In the age of digital transformation, IT has become a central component of overall business success. But what does this mean from a measurement perspective?
As Lisa Morgan put it in a recent InformationWeek article, “Business and IT have become so intertwined, their goals must align if companies want to stay competitive. That means traditional KPIs simply aren’t enough anymore.”
Morgan spoke with a number of tech leaders from a variety of backgrounds for her piece. And while all agreed that the IT department plays a pivotal role in driving optimal business outcomes, their experiences with pushing for progressive metrics were mixed. Shifting from traditional IT KPIs to ones more aligned with business goals requires a cultural change, and for many executives, the process was not always a smooth one.
James Anderson, senior director analyst at Gartner, told Morgan, “A lot of people believe it’s just a matter of cherry-picking operational metrics and bringing those to executive decision-makers. They’re all reporting on the wrong things.”
To help address this issue and ensure companies are reporting on the right things, Gartner has identified the following characteristics of a good metric that drives business decision-making:
1. The metric has a clearly defined and defensible causal relationship to a business outcome. According to Anderson, “Boards of directors are concerned primarily with revenue, cost, and the risk of maintaining the revenue. IT should be thinking about the things that are most relevant to revenue, instead of focusing on metrics around IT workload (how many intrusions, how many patches, how much uptime, etc.).”
2. The metric is a leading indicator. A predictive metric is more interesting than a historical one.
3. The metric is tailored to the organization. It may be tempting to copy business-driven metrics you’ve read about or seen highlighted in a presentation, but Anderson cautioned there is no such thing as a “magic dashboard.” Companies must come up with a KPI that truly maps to their unique business, mode of operating, and goals.
4. The metric addresses the intended audience’s business decision making. Consider how the metric impacts business people and their responsibilities.
5. The metric reflects the language of the audience. This is a critical component in order to engender value with non-IT roles. Anderson says, “If we’re only speaking the language of IT, people that speak finance and business outcomes stop listening to us. A lot of times the things that we’re presenting are the abbreviations or acronyms for things that people don’t really understand.”
6. Dashboards should drive action.
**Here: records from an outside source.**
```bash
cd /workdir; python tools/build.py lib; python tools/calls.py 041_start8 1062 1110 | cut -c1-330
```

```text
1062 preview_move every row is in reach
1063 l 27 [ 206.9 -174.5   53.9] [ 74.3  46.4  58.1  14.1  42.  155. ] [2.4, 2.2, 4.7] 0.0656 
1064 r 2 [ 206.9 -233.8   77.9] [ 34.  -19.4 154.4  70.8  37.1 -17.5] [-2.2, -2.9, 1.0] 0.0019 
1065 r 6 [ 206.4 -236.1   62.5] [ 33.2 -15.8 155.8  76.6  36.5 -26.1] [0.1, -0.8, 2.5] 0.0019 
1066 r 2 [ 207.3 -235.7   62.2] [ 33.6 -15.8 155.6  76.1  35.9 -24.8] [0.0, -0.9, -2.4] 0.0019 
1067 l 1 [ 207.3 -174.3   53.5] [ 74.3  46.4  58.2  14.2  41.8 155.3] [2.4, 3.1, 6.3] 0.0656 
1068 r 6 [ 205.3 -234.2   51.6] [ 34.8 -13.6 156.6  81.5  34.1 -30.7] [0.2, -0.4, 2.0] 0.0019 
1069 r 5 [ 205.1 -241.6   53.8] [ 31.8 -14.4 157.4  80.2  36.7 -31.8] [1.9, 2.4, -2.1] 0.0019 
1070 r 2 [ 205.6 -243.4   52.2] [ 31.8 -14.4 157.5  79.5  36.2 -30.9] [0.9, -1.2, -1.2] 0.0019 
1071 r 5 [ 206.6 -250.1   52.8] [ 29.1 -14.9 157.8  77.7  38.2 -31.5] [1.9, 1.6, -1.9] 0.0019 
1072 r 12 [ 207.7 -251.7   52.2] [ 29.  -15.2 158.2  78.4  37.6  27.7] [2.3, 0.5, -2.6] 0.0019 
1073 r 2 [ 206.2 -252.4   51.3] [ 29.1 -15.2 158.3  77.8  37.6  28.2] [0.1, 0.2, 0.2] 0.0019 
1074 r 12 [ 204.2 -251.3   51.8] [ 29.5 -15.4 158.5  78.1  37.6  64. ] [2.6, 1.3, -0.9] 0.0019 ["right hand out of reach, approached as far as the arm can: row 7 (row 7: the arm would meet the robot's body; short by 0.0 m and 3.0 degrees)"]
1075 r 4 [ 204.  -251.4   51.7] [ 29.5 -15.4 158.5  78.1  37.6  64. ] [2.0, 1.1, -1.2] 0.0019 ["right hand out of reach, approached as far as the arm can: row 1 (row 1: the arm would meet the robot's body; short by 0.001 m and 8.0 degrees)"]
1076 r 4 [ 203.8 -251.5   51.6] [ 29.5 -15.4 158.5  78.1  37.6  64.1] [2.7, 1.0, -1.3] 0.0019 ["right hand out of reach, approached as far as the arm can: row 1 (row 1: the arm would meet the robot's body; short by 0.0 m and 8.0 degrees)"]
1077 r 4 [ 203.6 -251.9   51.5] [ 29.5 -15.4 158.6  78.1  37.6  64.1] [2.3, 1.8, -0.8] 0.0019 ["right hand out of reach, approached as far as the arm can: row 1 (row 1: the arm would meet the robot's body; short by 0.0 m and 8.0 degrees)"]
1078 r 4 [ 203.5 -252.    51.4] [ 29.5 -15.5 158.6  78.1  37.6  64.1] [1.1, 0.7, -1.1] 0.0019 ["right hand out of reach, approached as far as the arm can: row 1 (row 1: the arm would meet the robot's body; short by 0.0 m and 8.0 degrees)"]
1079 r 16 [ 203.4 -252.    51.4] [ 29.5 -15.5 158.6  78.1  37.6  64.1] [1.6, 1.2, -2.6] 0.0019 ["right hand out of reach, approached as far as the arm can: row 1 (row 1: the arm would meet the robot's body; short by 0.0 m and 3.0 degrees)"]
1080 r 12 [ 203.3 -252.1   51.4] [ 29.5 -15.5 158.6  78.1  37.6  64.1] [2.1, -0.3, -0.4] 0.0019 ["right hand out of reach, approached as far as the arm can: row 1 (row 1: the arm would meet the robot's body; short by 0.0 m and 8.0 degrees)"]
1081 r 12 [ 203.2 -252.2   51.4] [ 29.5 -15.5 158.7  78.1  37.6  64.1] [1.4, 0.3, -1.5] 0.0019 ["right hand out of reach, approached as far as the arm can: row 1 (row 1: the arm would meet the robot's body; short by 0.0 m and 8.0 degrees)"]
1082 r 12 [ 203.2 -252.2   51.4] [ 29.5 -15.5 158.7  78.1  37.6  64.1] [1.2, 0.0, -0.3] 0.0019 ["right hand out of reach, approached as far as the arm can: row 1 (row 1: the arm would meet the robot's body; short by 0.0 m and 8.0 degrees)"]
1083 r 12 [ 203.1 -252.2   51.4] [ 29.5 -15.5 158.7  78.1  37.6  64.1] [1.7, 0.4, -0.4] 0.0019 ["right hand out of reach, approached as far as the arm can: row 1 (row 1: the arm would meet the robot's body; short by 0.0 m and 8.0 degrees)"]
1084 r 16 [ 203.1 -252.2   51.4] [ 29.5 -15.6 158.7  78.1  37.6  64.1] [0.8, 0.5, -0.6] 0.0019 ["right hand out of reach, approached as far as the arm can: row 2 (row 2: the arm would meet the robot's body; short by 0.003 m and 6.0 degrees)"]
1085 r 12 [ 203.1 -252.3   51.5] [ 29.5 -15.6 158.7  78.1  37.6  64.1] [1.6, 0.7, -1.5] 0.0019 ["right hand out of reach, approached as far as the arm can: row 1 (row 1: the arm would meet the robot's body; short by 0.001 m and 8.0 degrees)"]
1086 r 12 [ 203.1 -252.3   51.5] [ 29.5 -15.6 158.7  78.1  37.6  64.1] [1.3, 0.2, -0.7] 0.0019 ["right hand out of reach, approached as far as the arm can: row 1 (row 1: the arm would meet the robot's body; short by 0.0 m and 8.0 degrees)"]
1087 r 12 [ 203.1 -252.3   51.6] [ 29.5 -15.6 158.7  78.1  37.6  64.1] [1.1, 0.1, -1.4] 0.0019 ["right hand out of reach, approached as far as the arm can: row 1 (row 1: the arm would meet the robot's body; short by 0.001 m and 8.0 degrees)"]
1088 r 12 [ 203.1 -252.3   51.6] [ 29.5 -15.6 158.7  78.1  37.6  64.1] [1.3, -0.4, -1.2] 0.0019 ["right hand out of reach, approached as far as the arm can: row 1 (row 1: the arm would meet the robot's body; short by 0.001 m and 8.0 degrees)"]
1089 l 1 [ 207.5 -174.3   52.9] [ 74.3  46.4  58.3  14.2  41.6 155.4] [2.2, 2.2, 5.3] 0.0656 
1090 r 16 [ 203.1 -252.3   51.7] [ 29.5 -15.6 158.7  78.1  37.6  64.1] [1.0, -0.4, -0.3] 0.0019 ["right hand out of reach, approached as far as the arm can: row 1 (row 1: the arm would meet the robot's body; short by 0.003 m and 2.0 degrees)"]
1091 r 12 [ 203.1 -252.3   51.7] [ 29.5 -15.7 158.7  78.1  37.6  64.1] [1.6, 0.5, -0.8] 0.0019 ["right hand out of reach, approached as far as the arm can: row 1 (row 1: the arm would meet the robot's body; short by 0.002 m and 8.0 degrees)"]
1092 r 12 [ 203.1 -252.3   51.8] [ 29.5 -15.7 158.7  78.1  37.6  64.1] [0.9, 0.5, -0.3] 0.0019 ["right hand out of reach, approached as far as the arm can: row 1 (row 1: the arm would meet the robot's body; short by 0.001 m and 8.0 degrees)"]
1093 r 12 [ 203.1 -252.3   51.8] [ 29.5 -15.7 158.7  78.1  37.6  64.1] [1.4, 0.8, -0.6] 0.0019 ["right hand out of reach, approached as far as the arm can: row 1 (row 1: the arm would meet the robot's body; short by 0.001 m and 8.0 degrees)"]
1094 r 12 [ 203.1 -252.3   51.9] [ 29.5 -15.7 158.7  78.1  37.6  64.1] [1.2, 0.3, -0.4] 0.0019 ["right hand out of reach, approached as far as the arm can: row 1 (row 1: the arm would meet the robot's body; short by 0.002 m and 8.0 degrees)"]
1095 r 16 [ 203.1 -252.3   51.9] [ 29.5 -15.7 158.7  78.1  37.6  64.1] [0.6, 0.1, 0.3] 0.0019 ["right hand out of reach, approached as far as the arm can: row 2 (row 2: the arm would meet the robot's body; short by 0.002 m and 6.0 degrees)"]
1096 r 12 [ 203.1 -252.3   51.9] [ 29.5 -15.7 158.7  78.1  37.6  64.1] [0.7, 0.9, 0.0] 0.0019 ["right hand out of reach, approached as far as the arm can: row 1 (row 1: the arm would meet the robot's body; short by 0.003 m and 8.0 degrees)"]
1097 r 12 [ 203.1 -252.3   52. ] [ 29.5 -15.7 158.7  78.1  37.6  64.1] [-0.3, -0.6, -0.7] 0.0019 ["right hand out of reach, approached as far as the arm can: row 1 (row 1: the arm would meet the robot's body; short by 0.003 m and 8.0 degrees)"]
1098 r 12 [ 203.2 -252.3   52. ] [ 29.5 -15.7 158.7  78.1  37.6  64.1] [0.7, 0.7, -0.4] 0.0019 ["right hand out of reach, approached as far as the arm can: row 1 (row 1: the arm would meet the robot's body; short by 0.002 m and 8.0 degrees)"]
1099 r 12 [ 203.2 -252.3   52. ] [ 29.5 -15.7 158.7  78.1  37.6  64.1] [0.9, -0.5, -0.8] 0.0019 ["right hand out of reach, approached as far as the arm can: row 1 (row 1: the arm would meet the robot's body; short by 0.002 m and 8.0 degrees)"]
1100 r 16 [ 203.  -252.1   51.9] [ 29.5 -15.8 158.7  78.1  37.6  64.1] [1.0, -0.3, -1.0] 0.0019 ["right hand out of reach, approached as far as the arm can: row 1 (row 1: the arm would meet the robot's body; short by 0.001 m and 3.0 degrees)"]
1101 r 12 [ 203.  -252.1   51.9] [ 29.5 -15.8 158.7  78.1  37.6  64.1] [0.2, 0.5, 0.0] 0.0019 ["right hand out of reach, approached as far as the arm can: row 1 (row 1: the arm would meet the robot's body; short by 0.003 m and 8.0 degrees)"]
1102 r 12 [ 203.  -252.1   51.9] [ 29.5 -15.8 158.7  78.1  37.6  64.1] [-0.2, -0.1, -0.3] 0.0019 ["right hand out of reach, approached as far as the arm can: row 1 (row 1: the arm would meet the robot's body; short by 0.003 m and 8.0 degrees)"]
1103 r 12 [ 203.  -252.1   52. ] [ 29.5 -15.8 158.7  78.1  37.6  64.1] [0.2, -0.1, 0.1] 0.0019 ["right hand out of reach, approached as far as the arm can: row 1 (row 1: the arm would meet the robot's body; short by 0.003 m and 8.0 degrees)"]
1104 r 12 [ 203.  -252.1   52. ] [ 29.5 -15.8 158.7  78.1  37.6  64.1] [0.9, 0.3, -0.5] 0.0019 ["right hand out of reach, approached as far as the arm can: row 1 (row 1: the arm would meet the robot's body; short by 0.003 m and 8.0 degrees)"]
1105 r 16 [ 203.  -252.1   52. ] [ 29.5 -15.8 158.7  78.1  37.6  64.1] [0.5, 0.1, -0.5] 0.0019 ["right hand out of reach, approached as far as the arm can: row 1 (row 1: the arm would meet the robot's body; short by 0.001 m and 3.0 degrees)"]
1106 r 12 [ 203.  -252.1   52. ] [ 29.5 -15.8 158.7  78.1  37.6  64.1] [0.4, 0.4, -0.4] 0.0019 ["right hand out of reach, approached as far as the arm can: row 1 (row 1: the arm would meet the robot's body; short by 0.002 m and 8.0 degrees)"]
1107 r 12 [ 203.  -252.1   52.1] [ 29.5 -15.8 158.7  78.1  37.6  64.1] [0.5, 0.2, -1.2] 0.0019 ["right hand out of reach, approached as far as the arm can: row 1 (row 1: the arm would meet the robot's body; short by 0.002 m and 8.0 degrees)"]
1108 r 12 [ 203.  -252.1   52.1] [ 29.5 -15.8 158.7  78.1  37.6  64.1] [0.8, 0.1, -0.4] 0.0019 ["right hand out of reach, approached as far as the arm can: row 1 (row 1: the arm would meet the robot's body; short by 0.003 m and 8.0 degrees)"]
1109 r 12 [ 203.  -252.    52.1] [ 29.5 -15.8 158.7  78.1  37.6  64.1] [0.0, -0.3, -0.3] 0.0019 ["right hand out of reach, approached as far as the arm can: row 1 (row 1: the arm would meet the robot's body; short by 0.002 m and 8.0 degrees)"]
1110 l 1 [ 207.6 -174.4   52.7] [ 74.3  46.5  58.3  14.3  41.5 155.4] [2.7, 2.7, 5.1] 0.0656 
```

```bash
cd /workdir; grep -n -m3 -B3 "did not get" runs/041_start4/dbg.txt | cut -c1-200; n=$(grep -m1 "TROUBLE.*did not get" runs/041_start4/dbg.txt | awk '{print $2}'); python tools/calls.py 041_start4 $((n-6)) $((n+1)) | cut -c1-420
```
Dashboards with static data are no use in driving change. It’s essential that these reports provide actionable insights that can help move the business forward.
7. The metric has a business context. Anderson elaborated, “We get there almost by reverse engineering. Find those metrics, KPIs, or indicators that will help us make decisions to course correct or continue doing what we’re doing.”
For any company to be successful today, it’s critical that the IT and business organizations be in synch. Defining and agreeing on the right KPIs across your organization is an essential part of your overall reporting right.